Sin decir una palabra, Derek le pasó la larva a Diego y se separó de los demás.
– Voy a revisar la red de encierro -dijo, ya de espaldas a ellos-. ¿Cuál es la granja?
– Es de buena calidad -dijo Justin-, pero el tejido es viejo y está reseco.
Diego se detuvo pero no se dio la vuelta.
– ¿Cuál es la granja? -repitió.
Justin se quedó callado un momento antes de contestar.
– La última del lado oeste del camino.
Derek reanudó la marcha sin dar media vuelta. Cameron le siguió unos pasos en dirección al camino, pero se dio cuenta de que quería estar solo y volvió atrás.
Rex se acercó a ella, todavía a cierta distancia de los demás.
– Algo está sucediendo en tu escuadra -le dijo, en voz baja-. Y las cosas se van a poner más complicadas en la isla.
Cameron miraba hacia delante con el rostro inexpresivo.
– Me gustaría pensar que puedo contar contigo -continuó Rex.
– Puedes contar con que cumpliré las órdenes y que obraré conforme a los intereses de mi…
Rex quitó importancia a sus palabras con un gesto de la mano. Se alejó y la dejó sola.

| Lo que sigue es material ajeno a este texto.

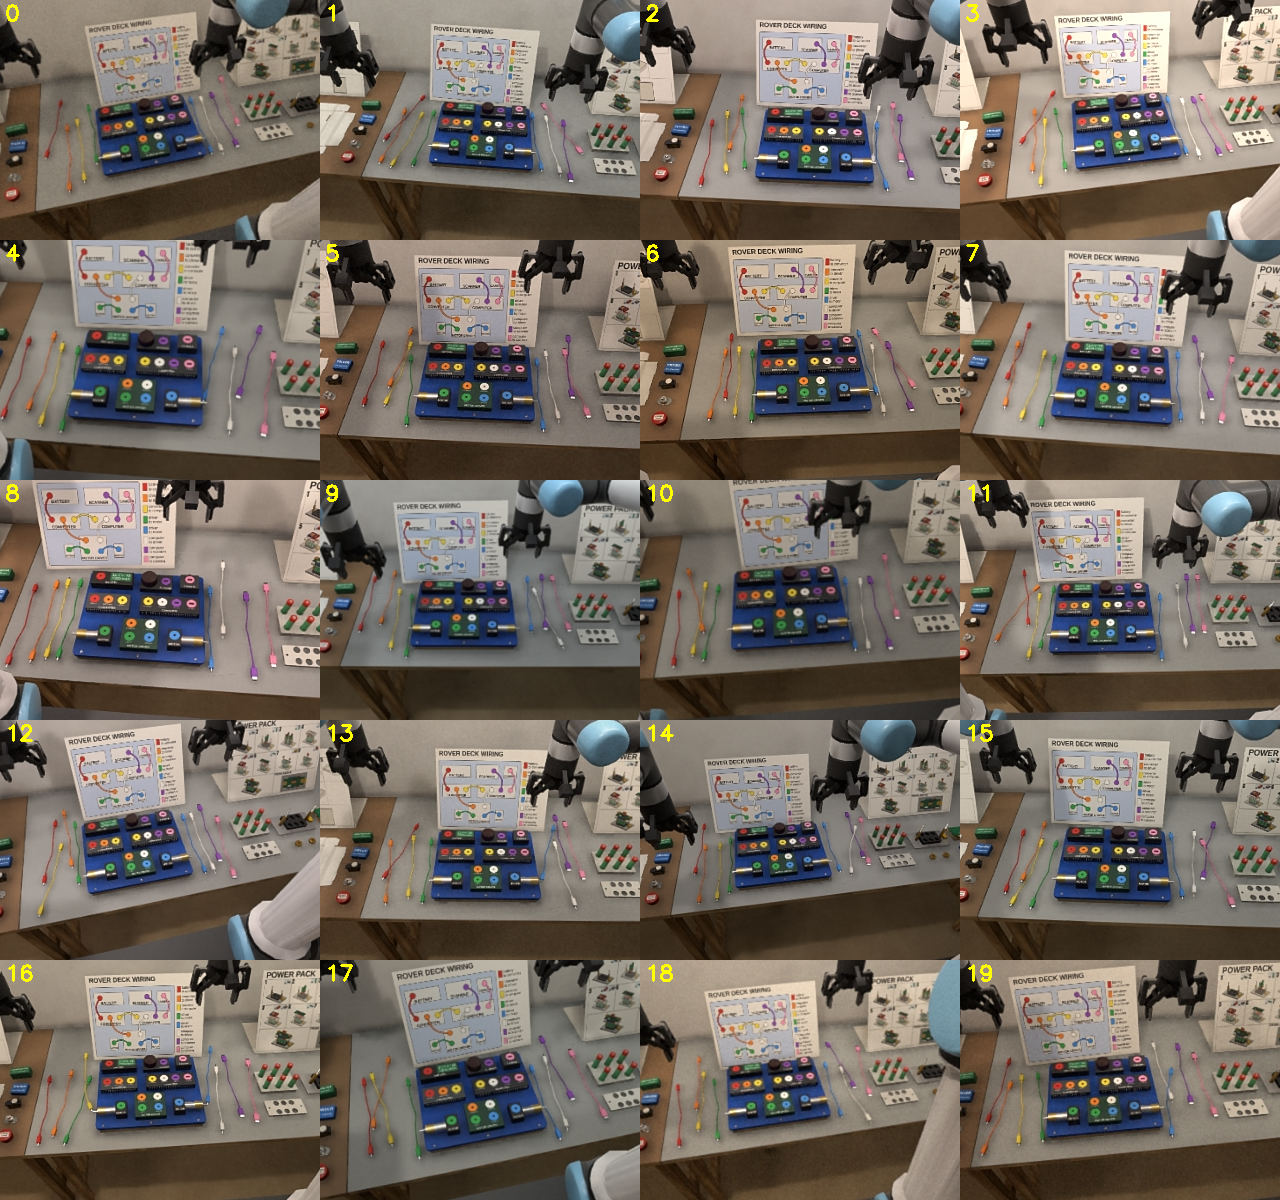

Llegaron al campamento exhaustos. Justin recogió un montón de leña sin alejarse de las tiendas, lo dejó al lado del fuego e intentó limpiarse la camisa sucia de tierra. Tank jugaba en el fuego con el cerrojo del frigorífico. Levantó una rama de él, la agarró rápidamente por los extremos, la rompió por la mitad con un gruñido y la arrojó al fuego.
Todos intentaron hacer caso omiso del enorme cuerpo que yacía a un lado de los troncos. En algún lugar de su interior se encontraban los restos de Tucker.
Diego depositó la larva en el suelo, cerca del fuego.
– Cada vez pesa más -dijo en voz baja.
Cuando se incorporó, encontró a su lado a Szabla, la cual se daba unos golpecitos con la corta lanza sobre la mano y le miraba con ojos brillantes. Aparte de Cameron, nadie se dio cuenta: estaban reunidos alrededor del tronco más lejano hablando en voz baja.
Diego miró la pequeña lanza y dio un paso hacia atrás. Szabla avanzó hacia la larva y Diego levantó al animal para alejarlo de ella. Intentó apartarse, pero de repente Savage se lo impidió.